Unlike the experience they had with other medical specialists they'd visited, when Tara and Katie arrived at Mayo Clinic for Katie's exam in the Division of Child and Adolescent Neurology, Tara did not have to explain her daughter's condition to the doctors or ask questions about her child's treatment plan.
"This is the first time that I've been to a hospital that I didn't have to ask them anything," Tara says. "I got to be a mom, to not talk, and be quiet and listen. I got to learn and was able to trust them. I got to be able to hand her off for a serious procedure and walk away not worried."
From the way Katie's nurses addressed her aversion to the blood pressure cuff to the simple explanations provided by Dr. Engel, each moment was steeped in compassionate care.
"It was about addressing her tiny emotional needs that other people feel are irrelevant," Tara says. "[Dr. Engel] really cared, and you could tell he really cared."
Following the appointment, Katie was prescribed a newer medication shown to be effective in increasing muscular function in children with her specific mutation. According to Dr. Selcen, with congenital myasthenic syndrome, it's critical to give mutation-specific medication because some medications can actually worsen symptoms of the disease.
The drug works by creating more of the chemical that's essential to transmitting nerve signals to the muscles. As a result, Katie has more endurance, less fatigue and will be able to build up muscular strength, Dr. Selcen says.
Each day, four times a day, Katie now receives the medication. As she grows, the amount of the drug she receives will increase with her weight. She is closely monitored by her local neurologist, who is an important member of Katie’s care team.
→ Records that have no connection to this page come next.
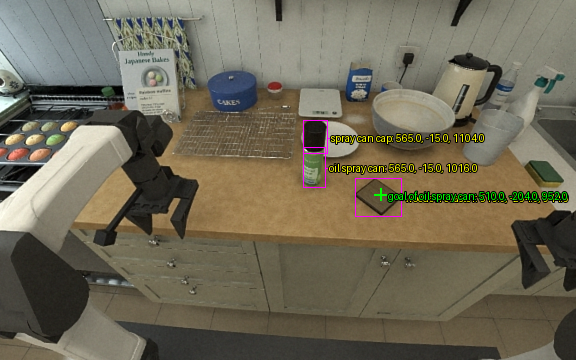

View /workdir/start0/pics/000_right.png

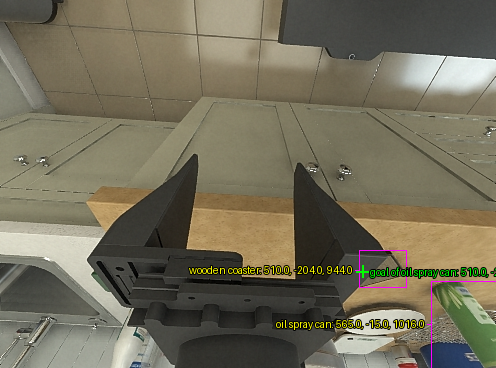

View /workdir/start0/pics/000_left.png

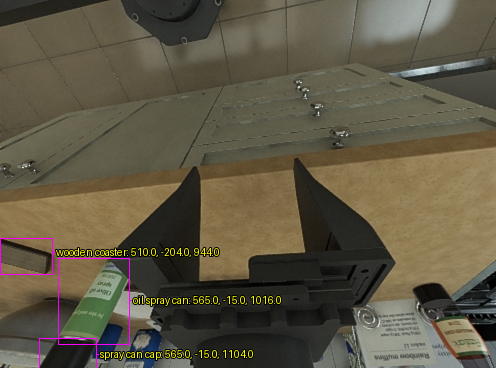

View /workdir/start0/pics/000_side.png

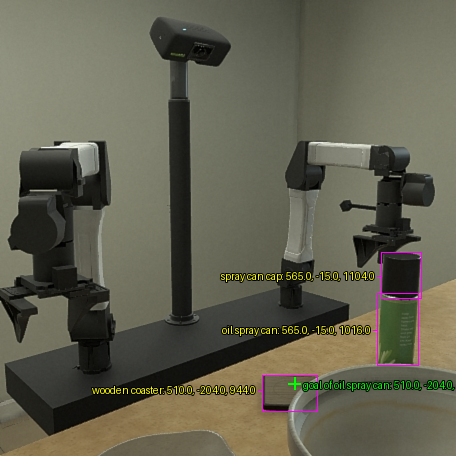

The difference in their daughter since visiting Mayo Clinic is a 180-degree turnaround, Jeff says.
"When I picked them up from the airport, we stopped to get something to eat. Katie was able to sit down beside me by herself and eat," Jeff says. "That wouldn't have happened before. Since then, she's been able to gain muscle. She's walking now, unassisted. It's a snowball effect in the right direction."
These days, Katie can walk as much as 6 feet independently. She now sings the songs, such as "You Are My Sunshine," that Jeff has been singing to her since she was born.
"She has needs, but it's routine at this point," Tara says. "We've been very blessed, and I feel like I have my dream team with Dr. Selcen and Dr. Engel. They are team players, and that is so essential to improving these disorders that are so complex and rare."